Kini Arsya tak kuasa untuk tak menggaruk kepalanya. Sungguh Arsya bingung. Bukankah orang tua ini sendiri tadi yang mengatakan bahwa ia ingin menikahkan anaknya dengan Arsya karena ia tak mampu melunasi utang? Kenapa sekarang ia berkelit?

“Maaf kalau saya salah bicara, Om.” Arsya memilih mengalah. “Tapi tentang menikahi Delisha, mohon maaf saya tidak bisa. Dan tentang utang Om, kalau Om belum bisa melunasi saat ini, tidak apa-apa.”

“Kenapa kamu tidak bisa menikahi Delisha?” cecar Derry.

“Karena saya tidak memiliki perasaan padanya.”

“Kalau soal perasaan, nanti setelah menikah juga kalian bisa saling mencintai.”

“Ini bukan di drama-drama, Om. Perasaan tidak bisa dipaksa,” balas Arsya menyindir perkataan Derry tadi.

“Tentu saja bisa kalau terbiasa. Kamu tidak akan menyesal jika menikahi Delisha.” Derry bersikeras.

Arsya menembuskan napas kasar. “Sebaiknya saya jujur saja pada Om bahwa saya sudah punya pacar.”

Orang yang dimaksud oleh Arsya sebagai pacar itu adalah Abelia. Meski bukan pacarnya, paling tidak Abelia adalah wanita yang sedang didekatinya saat ini.
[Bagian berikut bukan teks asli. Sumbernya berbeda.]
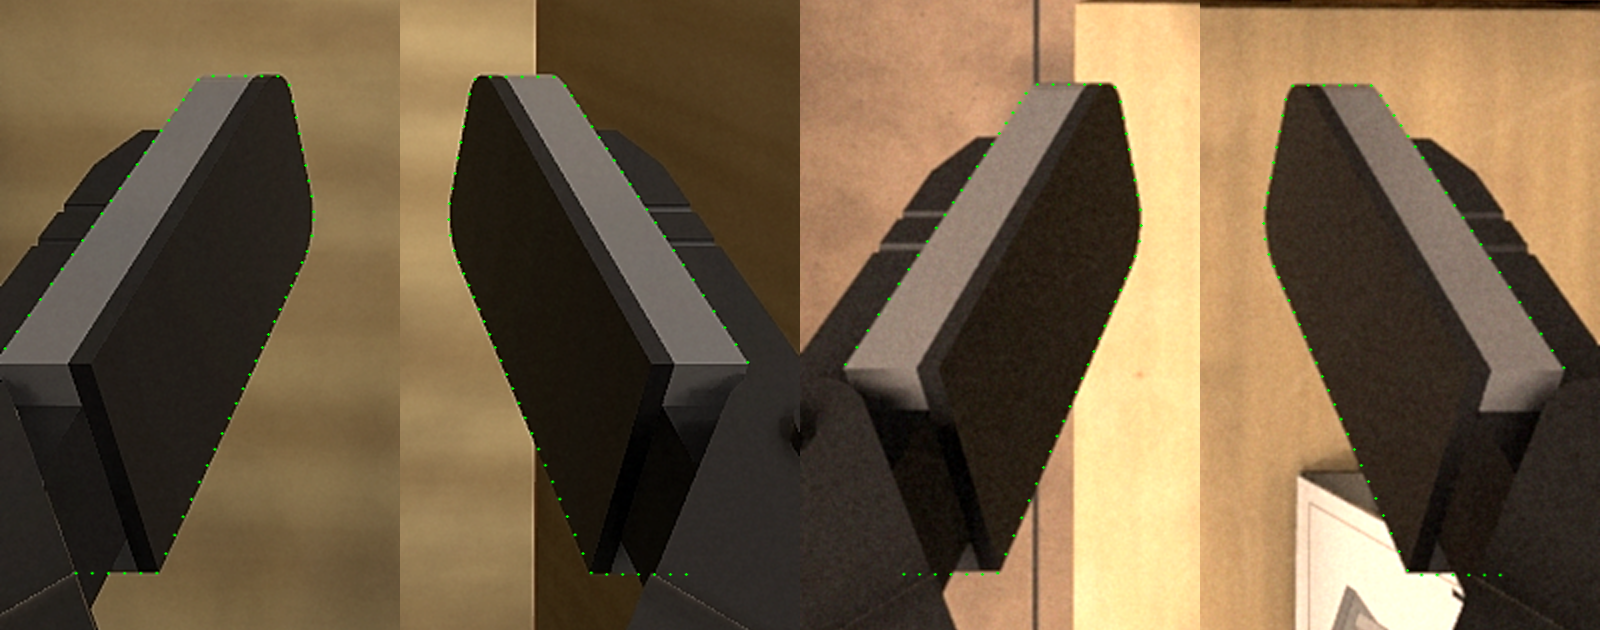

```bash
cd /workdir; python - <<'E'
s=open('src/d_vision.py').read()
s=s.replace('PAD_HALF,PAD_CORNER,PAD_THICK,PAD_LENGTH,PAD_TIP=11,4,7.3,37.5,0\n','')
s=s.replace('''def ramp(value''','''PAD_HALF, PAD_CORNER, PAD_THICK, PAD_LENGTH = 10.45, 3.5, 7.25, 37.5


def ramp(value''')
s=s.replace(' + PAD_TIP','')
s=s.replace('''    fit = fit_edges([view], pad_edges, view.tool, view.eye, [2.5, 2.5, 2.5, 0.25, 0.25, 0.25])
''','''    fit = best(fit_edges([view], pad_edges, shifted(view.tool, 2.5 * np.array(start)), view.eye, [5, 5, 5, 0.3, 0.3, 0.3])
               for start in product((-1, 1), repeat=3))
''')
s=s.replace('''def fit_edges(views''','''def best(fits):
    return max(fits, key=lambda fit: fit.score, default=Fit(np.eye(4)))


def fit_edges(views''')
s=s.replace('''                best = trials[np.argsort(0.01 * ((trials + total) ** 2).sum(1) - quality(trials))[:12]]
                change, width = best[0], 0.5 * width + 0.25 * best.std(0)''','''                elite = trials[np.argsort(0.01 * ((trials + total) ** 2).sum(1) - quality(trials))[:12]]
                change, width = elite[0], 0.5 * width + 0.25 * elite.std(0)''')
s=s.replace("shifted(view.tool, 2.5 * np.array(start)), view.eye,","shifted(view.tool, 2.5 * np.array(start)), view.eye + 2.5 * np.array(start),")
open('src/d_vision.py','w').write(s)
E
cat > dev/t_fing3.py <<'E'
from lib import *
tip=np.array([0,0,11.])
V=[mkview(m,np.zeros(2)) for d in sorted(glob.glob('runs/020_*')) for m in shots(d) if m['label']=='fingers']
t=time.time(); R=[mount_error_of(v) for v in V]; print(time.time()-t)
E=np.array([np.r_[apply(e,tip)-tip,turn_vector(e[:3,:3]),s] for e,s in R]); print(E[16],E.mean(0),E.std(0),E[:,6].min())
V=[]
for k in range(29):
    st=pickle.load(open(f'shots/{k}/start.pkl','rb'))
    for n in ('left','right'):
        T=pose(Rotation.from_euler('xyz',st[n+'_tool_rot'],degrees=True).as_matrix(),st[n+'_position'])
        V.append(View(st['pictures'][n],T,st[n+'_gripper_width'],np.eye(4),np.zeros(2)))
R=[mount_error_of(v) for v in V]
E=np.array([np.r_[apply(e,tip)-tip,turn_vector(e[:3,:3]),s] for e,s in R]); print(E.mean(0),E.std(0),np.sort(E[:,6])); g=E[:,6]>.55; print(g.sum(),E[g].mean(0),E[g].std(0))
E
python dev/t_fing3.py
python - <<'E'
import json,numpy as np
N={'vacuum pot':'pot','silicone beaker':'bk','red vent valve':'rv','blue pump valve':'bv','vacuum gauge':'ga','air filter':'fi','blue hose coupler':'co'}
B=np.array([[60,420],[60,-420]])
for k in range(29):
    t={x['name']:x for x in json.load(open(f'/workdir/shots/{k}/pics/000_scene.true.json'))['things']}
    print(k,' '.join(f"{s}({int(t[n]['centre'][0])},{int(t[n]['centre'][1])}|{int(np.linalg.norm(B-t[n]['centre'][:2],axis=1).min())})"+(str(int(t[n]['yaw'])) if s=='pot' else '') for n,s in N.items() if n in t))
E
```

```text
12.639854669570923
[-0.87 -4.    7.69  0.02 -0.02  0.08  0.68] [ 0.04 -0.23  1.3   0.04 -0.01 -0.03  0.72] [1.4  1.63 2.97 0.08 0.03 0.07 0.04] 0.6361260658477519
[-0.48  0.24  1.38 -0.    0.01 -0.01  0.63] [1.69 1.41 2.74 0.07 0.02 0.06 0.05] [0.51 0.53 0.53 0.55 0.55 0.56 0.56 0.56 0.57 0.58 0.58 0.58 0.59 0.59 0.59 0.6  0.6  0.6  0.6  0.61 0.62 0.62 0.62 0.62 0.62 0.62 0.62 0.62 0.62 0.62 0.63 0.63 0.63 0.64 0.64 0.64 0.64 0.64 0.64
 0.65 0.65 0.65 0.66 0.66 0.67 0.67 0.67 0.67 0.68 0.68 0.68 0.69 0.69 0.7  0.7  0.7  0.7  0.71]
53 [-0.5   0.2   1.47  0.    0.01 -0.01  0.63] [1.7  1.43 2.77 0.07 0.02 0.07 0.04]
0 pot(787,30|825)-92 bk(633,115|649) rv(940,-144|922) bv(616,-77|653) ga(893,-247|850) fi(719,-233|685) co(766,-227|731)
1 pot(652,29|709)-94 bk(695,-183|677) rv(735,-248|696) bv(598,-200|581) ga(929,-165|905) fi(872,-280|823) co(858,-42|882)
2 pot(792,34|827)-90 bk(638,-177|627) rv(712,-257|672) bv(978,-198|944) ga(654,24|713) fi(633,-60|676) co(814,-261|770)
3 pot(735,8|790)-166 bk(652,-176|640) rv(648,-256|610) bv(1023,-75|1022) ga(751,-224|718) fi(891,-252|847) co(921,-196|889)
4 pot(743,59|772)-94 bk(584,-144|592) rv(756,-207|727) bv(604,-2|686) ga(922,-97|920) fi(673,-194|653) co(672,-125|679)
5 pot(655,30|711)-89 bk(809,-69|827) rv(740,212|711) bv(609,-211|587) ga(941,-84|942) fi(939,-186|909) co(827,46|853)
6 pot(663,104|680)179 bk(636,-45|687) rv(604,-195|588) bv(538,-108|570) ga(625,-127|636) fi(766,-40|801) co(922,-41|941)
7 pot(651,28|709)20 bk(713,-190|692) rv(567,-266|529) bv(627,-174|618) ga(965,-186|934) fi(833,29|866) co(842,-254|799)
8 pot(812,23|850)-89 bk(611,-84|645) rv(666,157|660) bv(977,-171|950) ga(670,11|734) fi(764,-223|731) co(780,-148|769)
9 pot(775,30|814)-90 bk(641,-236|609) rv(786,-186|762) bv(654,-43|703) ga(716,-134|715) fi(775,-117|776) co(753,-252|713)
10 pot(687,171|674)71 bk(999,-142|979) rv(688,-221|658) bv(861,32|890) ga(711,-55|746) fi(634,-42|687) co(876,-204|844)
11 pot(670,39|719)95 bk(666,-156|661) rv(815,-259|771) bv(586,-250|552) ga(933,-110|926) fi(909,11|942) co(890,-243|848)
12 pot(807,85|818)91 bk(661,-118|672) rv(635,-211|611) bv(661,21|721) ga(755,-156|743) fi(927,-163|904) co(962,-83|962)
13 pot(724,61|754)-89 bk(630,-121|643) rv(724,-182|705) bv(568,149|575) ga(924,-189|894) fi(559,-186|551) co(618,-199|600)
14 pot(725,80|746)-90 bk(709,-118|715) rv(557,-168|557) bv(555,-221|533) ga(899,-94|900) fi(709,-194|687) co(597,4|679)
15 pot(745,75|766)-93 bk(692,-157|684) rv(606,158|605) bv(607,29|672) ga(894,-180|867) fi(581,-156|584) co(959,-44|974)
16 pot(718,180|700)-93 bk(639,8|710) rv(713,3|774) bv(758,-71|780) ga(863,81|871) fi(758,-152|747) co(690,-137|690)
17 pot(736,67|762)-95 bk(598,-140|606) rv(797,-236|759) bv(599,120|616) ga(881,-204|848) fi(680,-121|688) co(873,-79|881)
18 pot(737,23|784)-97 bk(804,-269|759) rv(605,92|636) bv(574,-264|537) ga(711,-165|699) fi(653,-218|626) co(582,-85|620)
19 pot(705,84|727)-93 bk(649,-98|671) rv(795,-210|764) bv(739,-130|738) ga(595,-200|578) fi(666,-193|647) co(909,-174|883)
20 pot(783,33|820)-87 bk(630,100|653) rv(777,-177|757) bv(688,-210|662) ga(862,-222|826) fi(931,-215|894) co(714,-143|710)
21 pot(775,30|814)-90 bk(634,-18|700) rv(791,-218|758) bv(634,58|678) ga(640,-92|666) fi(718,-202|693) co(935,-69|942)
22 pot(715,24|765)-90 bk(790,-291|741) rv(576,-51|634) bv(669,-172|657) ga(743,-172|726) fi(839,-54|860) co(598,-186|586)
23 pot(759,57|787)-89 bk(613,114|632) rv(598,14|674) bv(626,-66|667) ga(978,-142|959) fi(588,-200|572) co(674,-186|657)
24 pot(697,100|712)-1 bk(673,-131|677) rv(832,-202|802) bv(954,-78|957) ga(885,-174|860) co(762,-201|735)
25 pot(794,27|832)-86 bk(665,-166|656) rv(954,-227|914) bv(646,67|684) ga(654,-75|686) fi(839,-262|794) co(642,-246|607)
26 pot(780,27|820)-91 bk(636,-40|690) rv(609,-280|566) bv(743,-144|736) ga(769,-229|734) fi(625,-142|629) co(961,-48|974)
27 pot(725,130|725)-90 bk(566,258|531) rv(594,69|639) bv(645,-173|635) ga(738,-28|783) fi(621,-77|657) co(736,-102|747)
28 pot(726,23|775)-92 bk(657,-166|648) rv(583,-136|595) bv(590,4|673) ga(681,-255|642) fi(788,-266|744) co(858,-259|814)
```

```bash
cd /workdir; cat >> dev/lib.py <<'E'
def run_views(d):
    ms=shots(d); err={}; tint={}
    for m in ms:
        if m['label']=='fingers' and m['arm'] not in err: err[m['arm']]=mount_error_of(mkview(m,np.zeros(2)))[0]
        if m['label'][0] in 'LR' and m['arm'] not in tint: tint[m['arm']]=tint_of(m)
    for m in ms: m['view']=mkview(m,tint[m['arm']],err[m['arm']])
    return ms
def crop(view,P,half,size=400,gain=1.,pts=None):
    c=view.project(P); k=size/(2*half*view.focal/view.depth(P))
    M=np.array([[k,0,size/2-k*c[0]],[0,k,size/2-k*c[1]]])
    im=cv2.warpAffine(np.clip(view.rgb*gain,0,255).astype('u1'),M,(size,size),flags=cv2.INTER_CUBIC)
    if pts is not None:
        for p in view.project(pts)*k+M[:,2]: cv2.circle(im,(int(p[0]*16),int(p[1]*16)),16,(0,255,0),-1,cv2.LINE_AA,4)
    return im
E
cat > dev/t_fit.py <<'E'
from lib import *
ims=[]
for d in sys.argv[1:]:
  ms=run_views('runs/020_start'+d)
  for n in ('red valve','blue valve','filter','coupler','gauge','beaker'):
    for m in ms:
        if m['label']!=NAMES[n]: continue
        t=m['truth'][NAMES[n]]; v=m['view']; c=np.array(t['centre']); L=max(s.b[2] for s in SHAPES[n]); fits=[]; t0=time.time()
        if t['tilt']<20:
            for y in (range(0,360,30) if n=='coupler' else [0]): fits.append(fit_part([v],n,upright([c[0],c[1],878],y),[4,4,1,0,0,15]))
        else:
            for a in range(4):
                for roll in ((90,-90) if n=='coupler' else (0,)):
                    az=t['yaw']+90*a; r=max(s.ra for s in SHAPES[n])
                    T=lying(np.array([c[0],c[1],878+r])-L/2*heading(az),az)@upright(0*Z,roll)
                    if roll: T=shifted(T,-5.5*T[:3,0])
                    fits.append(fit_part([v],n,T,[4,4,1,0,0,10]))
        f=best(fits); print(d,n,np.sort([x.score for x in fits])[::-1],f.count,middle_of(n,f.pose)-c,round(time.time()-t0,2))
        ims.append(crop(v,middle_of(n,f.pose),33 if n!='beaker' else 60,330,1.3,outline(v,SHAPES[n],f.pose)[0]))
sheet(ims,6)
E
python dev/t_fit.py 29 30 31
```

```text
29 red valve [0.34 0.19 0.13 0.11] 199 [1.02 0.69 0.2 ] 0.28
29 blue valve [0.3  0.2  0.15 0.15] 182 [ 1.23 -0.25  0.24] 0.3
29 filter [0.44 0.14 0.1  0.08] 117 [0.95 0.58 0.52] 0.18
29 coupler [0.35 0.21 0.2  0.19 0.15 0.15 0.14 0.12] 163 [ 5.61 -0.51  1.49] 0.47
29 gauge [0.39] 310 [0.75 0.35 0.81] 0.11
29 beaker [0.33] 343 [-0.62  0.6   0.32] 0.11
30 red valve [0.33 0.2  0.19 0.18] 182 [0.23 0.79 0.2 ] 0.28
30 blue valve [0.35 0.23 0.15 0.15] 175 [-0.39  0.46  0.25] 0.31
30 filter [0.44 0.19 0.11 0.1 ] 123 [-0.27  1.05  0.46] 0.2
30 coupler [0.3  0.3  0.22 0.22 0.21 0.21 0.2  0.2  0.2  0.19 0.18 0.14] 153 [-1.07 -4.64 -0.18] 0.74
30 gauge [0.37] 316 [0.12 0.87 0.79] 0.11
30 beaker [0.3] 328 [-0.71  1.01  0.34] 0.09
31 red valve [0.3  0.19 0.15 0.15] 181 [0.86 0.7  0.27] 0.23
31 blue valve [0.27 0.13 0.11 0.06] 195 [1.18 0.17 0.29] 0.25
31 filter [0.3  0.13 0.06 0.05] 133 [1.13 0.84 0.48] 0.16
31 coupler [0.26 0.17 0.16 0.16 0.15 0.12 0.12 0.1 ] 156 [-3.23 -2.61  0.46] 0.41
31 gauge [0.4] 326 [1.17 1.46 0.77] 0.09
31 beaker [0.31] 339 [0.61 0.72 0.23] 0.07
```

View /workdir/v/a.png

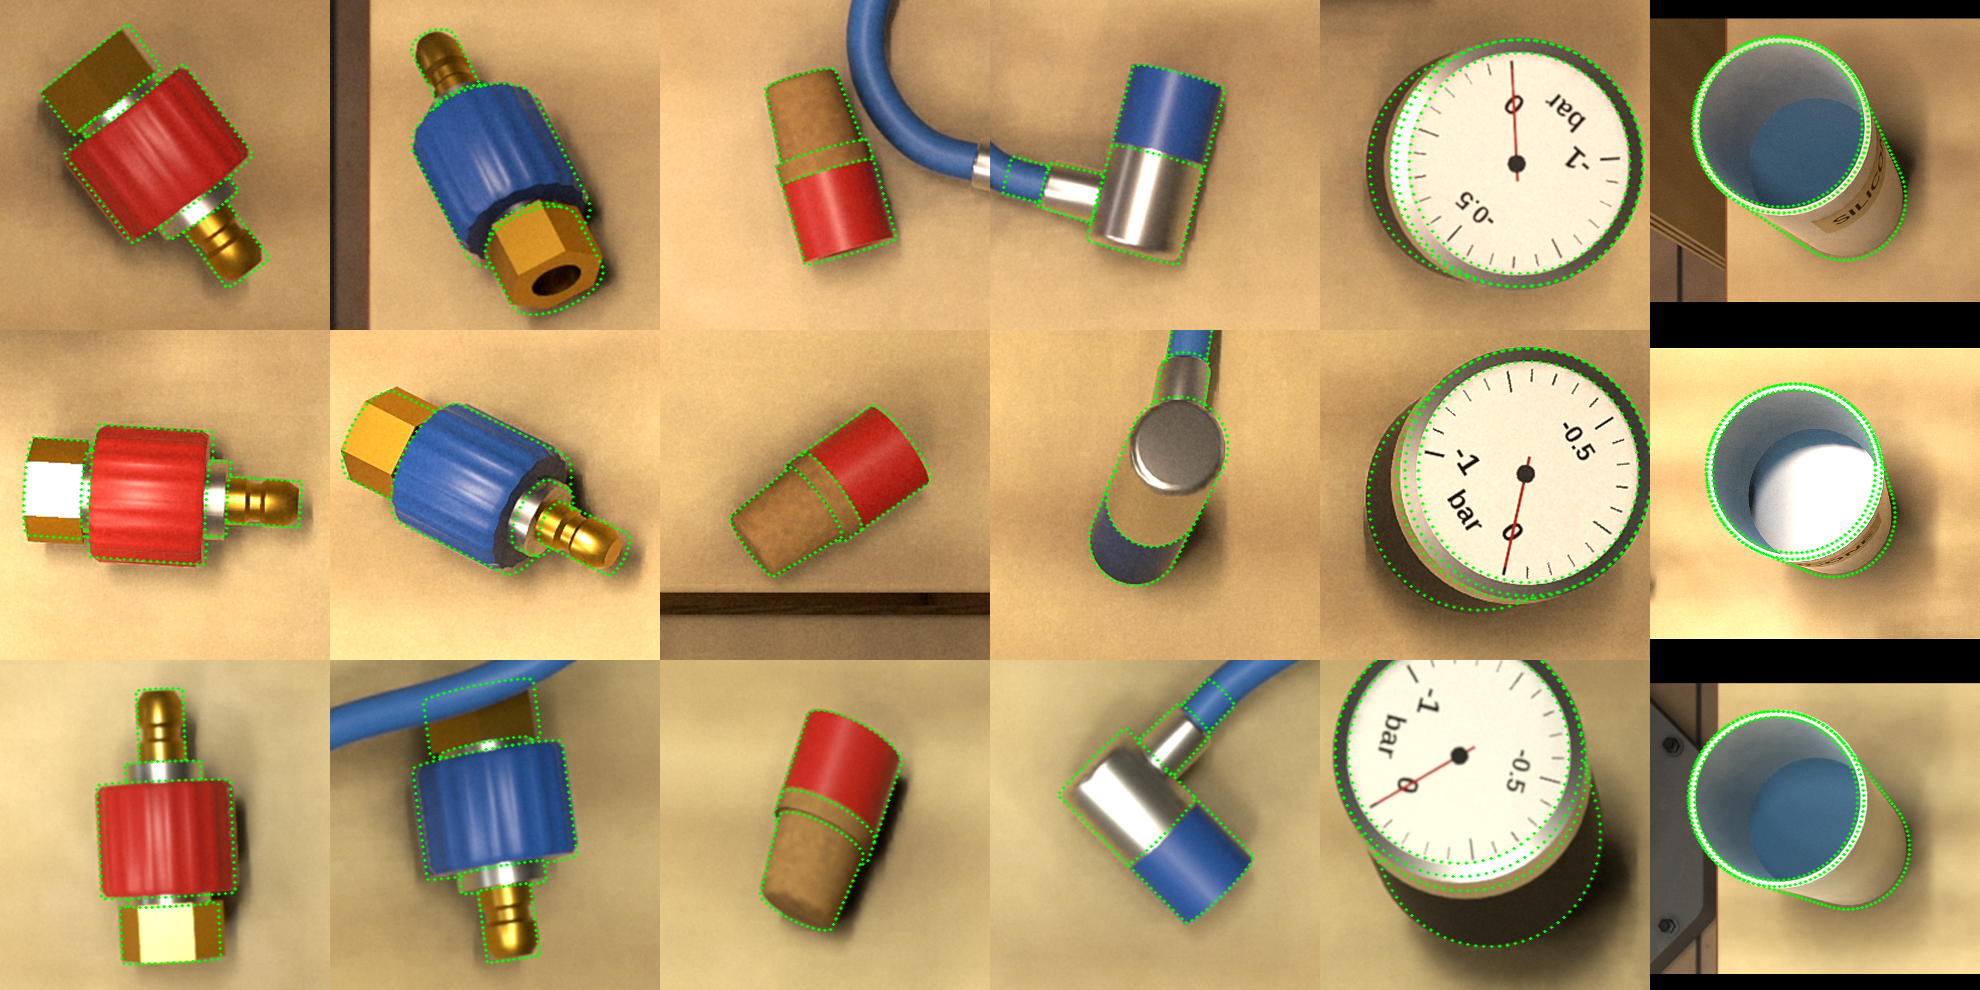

Arsya terpaksa sedikit berbohong untuk menghentikan desakan Derry agar ia menikahi Delisha.

“Pacar? Sejak kapan?” Derry mengernyit.

“Om tidak perlu tahu karena bukan urusan Om,” sahut Arsya.

Derry tersenyum sinis. “Memangnya seperti apa pacar kamu itu?”

“Sudah saya bilang bukan urusan Om.”

“Bukannya apa-apa, Arsya. Wanita sekarang banyak yang menjadi gold-digger, sukanya menguras harta pria kaya sepertimu. Sangat langka wanita yang memiliki tabiat baik di zaman sekarang ini, salah satunya adalah putri saya Delisha. Dia adalah gadis yang santun, tulus, dan memegang kuat adat ketimuran. Kamu akan merasa rugi jika tidak memilihnya sebagai istri.” Derry menasihati.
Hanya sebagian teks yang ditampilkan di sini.